Consider a real example. You tell an agent: "create marketing content for these two products and publish it." A workflow would need you to have pre-mapped every step of that process. An agent figures out the steps independently.
It decides which platforms to target. It chooses the right tone for each one. It generates the content, reviews it against the objective, improves it if needed, and publishes it. You gave it a goal, not a script.
One of the tools people are using for this today is OpenClaw, a chat-based AI agent system. Unlike standard ChatGPT interactions, OpenClaw allows you to install skills, which are essentially tool packages that extend what the agent can do. The more skills it has, the more capable it becomes at pursuing complex goals.
Single agents are capable. Multiple agents working together are extraordinary. That is the idea behind Paperclip, an open-source agent orchestration platform.
Instead of one agent trying to do everything, Paperclip lets you build a team of specialised agents. Think of it like running a small company. You have a manager agent at the top who receives the objective. Under the manager, you have specialist agents each focused on a specific domain.
A real-world setup might look like this:
- A CEO agent receives high-level objectives and delegates work
- A YouTube content agent handles video scripts and publishing
- A LinkedIn agent manages professional content and engagement
- An N8N automation agent builds and maintains workflow integrations
- A research agent gathers information from external sources
You give the CEO agent a goal like "grow our content presence this month" and it distributes the work across the team. Each specialist agent focuses on what it does best. The results of multiple experts working in parallel far exceed what any single agent could produce alone.
The real power here is the architecture. By separating concerns across multiple agents, each one can be optimised for its specific task. The YouTube agent has different tools, different context, and different evaluation criteria than the LinkedIn agent. They do not interfere with each other and they can work simultaneously.
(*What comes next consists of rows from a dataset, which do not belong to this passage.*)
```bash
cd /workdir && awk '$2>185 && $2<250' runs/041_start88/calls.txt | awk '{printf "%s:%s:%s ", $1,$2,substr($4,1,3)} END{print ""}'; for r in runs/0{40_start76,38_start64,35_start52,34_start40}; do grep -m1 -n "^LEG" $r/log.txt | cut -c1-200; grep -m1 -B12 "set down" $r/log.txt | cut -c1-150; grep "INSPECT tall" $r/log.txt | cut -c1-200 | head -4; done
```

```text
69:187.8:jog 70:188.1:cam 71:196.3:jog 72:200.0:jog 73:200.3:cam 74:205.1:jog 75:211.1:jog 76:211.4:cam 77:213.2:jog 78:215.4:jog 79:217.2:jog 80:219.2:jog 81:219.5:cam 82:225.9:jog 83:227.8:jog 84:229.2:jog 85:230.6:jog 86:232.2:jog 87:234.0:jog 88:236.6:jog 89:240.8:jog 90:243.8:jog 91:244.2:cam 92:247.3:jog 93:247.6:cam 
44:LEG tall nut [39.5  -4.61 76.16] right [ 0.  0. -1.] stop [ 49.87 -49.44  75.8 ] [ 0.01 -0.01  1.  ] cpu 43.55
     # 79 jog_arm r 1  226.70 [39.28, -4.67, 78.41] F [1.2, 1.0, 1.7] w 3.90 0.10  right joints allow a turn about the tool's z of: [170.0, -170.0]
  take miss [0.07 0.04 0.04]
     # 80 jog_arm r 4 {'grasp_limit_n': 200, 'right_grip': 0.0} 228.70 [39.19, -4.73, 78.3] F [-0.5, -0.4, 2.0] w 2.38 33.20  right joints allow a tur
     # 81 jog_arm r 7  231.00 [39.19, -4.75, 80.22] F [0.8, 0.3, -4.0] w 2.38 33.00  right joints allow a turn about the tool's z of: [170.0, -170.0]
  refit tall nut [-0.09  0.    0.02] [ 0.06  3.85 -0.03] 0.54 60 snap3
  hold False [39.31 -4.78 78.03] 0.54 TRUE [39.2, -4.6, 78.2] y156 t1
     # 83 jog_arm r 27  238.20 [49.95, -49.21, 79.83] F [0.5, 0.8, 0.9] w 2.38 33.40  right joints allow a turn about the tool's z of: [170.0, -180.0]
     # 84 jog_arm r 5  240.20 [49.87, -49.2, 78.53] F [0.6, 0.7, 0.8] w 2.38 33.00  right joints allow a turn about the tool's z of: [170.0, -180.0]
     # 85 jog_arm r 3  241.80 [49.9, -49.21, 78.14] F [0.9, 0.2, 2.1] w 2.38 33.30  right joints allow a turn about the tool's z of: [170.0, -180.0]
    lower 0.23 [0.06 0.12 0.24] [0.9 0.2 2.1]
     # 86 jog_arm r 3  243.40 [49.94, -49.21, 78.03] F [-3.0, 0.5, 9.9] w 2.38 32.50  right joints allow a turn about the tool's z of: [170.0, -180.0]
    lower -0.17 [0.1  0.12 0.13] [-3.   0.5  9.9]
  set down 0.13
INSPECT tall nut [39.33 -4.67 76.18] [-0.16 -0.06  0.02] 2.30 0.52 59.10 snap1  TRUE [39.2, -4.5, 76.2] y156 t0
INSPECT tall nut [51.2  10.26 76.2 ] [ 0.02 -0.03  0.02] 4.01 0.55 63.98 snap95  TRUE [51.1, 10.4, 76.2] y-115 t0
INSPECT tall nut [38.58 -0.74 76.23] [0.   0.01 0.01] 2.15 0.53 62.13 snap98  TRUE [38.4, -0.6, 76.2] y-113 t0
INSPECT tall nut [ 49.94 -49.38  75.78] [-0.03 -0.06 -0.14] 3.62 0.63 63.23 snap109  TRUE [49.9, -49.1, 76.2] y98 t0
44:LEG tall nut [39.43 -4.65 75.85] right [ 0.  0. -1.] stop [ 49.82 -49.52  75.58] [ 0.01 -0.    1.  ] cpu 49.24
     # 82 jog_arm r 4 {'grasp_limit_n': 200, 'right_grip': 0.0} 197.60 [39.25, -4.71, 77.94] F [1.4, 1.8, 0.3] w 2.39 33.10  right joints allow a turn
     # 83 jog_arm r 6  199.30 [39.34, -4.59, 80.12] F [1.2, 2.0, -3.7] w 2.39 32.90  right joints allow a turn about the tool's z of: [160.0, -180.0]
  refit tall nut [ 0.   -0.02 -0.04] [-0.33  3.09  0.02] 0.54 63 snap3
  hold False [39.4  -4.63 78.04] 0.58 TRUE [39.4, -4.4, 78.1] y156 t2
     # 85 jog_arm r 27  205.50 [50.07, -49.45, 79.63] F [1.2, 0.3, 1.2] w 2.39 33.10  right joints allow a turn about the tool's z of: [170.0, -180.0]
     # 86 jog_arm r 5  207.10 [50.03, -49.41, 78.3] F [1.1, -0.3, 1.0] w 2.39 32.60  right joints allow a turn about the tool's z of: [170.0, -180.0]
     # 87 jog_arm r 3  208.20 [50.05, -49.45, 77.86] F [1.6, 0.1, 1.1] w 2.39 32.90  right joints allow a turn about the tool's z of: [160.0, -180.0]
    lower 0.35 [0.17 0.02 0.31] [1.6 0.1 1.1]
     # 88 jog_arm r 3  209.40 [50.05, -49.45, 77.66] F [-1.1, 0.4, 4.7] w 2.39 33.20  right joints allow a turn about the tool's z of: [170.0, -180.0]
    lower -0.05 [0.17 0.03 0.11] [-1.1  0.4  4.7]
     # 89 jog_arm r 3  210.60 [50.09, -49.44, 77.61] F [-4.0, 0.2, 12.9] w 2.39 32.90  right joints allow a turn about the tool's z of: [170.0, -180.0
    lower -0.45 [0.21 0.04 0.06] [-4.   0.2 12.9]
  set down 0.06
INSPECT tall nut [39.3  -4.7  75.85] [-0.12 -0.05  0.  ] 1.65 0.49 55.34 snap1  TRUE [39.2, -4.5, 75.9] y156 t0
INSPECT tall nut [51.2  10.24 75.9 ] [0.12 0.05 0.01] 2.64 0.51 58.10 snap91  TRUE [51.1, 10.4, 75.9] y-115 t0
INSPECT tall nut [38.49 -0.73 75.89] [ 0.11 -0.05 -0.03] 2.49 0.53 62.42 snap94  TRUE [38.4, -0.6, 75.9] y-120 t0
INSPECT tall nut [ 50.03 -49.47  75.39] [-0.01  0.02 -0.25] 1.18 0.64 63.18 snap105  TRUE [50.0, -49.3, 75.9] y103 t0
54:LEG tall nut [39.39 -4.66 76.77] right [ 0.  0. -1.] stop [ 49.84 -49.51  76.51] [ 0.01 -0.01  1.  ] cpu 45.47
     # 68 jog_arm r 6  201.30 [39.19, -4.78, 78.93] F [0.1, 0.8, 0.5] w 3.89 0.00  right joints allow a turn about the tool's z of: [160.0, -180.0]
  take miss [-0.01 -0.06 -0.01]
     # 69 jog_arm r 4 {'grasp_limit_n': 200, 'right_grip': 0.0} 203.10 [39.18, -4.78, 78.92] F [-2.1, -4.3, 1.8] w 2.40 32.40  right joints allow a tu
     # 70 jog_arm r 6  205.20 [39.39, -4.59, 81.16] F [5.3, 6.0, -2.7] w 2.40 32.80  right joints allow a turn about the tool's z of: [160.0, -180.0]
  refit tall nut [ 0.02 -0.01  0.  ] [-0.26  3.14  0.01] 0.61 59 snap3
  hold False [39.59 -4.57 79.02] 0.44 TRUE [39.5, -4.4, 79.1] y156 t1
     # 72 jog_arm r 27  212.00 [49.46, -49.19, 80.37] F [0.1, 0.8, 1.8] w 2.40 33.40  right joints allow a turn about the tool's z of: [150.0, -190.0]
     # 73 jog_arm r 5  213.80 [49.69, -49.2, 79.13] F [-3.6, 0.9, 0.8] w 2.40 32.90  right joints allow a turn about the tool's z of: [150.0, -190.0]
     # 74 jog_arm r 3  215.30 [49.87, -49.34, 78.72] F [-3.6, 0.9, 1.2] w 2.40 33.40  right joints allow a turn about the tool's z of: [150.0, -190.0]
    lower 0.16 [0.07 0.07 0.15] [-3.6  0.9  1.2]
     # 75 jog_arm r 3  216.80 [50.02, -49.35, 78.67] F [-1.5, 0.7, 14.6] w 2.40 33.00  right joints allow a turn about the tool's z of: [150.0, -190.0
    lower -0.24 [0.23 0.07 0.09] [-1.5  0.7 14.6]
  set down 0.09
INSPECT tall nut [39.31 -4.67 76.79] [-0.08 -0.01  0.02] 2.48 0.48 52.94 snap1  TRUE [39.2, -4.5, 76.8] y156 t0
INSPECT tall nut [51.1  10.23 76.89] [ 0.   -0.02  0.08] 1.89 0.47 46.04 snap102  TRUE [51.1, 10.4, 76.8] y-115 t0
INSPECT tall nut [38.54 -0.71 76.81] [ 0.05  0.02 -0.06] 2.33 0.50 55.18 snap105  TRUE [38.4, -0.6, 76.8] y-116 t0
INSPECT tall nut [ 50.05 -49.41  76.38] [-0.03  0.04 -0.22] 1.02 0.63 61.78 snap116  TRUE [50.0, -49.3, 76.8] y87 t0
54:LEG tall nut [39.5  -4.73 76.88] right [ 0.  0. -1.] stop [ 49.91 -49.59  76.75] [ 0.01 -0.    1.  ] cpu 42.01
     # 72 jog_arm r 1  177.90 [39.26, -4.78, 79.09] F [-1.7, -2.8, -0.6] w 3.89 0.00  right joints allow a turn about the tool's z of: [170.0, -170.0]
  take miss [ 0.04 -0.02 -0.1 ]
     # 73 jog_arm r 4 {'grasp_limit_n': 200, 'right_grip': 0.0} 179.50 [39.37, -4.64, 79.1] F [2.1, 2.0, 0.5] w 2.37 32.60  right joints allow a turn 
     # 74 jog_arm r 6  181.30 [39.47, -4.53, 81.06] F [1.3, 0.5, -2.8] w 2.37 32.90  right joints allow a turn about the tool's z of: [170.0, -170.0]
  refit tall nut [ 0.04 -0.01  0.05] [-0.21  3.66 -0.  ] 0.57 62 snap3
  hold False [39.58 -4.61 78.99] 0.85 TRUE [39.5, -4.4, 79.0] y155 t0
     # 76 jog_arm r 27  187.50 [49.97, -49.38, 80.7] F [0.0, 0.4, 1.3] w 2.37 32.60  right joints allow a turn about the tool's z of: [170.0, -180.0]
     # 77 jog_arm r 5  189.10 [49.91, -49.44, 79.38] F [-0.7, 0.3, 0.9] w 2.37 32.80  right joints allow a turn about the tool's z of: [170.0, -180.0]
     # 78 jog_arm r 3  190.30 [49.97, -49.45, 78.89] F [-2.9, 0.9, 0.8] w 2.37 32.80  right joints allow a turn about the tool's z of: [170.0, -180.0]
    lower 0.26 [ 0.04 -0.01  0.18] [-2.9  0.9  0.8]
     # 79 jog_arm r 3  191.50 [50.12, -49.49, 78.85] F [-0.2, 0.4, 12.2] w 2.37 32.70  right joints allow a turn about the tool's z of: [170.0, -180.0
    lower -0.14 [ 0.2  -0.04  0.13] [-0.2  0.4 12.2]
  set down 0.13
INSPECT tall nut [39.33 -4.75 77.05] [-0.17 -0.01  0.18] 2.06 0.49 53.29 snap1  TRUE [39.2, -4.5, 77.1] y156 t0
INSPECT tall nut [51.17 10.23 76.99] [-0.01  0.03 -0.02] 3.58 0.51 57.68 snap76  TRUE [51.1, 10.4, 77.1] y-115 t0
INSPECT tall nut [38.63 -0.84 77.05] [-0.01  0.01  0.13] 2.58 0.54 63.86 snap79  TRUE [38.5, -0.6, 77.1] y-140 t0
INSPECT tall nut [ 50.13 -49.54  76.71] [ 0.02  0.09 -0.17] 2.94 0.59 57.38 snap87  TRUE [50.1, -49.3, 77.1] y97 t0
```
Paperclip also integrates with existing AI models. You can use Claude or ChatGPT as the underlying intelligence inside individual agents within the Paperclip framework, combining the best of both worlds.
Now that we have covered all three levels, here is a direct comparison to make the differences concrete and memorable.
| Feature | LLM | Workflow | AI Agent |
|---|---|---|---|
| How it starts | You write a prompt | A trigger fires the script | You give an objective |
| Decision making | None, responds to input | Follows predefined steps | Autonomous, chooses its own path |
| Access to tools | None by default | Fixed set defined in advance | Selects from available tools as needed |
| Handles surprises | Generates a response but cannot act | Breaks or produces wrong output | Adapts strategy and tries again |
| Personal data access | No | Yes, if connected | Yes, and it decides when to use it |
| Self-improvement | No | No | Yes, evaluates and refines its own output |
| Best example tools | ChatGPT, Claude, Gemini | N8N, Zapier, Make | OpenClaw, Paperclip |
The trajectory is clear. Each level removes a layer of human involvement. LLMs need you to prompt every action. Workflows need you to script every scenario. Agents need you to state a goal, and then they handle the rest.
This does not mean agents replace the other two approaches. For many tasks, a simple LLM prompt is all you need. For predictable, repeatable processes, a workflow is faster and more reliable than an agent. The right tool depends on the complexity and variability of what you are trying to accomplish.